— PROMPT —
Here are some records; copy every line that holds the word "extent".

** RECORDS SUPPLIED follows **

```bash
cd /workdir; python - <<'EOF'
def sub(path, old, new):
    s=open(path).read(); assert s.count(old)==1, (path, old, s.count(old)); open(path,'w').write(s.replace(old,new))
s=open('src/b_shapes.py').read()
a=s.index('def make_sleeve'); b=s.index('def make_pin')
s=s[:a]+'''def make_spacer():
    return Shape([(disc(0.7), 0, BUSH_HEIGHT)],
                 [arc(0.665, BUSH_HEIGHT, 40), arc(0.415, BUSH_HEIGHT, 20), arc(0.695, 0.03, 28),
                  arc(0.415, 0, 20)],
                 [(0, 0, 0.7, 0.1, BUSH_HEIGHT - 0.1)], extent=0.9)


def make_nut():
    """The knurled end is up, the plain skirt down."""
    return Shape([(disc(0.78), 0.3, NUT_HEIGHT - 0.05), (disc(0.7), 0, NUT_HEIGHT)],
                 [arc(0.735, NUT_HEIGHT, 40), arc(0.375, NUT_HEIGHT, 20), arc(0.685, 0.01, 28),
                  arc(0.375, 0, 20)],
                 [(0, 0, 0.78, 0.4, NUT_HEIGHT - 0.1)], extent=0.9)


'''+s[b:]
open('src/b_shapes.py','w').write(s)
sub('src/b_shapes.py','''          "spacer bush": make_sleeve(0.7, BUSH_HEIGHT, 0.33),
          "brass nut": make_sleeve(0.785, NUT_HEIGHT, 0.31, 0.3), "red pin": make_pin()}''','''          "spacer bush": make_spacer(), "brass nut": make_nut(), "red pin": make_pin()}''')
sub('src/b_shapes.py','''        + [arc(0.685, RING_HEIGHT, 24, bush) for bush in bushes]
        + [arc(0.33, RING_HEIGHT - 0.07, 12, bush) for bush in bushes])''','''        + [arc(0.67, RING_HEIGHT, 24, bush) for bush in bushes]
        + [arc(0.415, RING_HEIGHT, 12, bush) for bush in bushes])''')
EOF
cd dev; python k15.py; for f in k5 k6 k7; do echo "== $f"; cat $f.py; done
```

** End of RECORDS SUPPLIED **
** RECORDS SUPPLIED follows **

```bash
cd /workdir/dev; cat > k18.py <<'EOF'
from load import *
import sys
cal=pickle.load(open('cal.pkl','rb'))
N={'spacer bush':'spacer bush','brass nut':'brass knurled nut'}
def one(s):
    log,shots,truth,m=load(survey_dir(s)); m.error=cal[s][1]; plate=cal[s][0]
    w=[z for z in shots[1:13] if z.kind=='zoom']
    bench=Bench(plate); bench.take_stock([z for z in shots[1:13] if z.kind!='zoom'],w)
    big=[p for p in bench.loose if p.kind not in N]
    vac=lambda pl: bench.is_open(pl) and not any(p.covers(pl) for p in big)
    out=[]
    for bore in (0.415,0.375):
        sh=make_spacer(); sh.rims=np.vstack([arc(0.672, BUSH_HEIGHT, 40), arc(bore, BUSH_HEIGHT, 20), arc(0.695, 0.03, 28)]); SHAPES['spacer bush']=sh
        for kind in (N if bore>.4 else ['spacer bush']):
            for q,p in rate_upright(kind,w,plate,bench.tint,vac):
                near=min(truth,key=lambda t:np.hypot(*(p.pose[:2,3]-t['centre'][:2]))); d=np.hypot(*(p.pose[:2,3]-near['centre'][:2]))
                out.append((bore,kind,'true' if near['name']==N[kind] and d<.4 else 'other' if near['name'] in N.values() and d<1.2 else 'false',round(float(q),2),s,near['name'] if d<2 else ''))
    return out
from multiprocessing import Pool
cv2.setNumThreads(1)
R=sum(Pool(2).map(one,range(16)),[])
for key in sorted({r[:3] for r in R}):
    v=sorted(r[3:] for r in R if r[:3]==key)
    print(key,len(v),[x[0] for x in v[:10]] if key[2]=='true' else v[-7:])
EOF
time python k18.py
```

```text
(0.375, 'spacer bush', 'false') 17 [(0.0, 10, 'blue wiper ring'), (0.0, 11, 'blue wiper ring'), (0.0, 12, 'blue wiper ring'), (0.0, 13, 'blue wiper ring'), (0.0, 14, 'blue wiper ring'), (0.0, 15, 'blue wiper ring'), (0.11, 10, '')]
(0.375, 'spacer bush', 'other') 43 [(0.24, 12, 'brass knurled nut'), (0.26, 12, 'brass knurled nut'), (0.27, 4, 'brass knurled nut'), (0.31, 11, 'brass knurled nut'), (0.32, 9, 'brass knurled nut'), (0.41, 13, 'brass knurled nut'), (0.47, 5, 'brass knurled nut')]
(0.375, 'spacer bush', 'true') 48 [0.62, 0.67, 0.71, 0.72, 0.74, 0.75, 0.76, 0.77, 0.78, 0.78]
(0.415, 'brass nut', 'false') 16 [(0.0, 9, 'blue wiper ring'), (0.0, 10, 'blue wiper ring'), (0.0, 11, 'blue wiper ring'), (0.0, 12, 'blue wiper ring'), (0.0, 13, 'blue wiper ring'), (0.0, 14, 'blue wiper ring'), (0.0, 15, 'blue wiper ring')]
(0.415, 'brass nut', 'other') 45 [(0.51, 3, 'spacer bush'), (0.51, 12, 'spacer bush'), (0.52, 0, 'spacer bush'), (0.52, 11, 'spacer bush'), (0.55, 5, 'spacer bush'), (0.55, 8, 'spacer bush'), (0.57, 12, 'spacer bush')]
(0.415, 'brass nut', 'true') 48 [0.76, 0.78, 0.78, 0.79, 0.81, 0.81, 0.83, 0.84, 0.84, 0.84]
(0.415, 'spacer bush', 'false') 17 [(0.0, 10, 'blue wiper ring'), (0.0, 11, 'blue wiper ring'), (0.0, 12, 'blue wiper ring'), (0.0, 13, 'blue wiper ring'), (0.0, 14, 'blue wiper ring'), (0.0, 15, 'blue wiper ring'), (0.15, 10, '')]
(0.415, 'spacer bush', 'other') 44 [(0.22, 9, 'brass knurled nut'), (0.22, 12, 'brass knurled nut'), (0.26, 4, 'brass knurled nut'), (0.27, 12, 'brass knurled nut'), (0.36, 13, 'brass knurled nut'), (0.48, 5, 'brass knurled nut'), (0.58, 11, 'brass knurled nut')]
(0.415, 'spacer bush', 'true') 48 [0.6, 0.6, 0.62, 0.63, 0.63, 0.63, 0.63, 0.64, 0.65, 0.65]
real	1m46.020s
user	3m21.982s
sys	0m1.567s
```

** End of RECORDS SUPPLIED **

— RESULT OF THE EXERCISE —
                 [(0, 0, 0.7, 0.1, BUSH_HEIGHT - 0.1)], extent=0.9)
                 [(0, 0, 0.78, 0.4, NUT_HEIGHT - 0.1)], extent=0.9)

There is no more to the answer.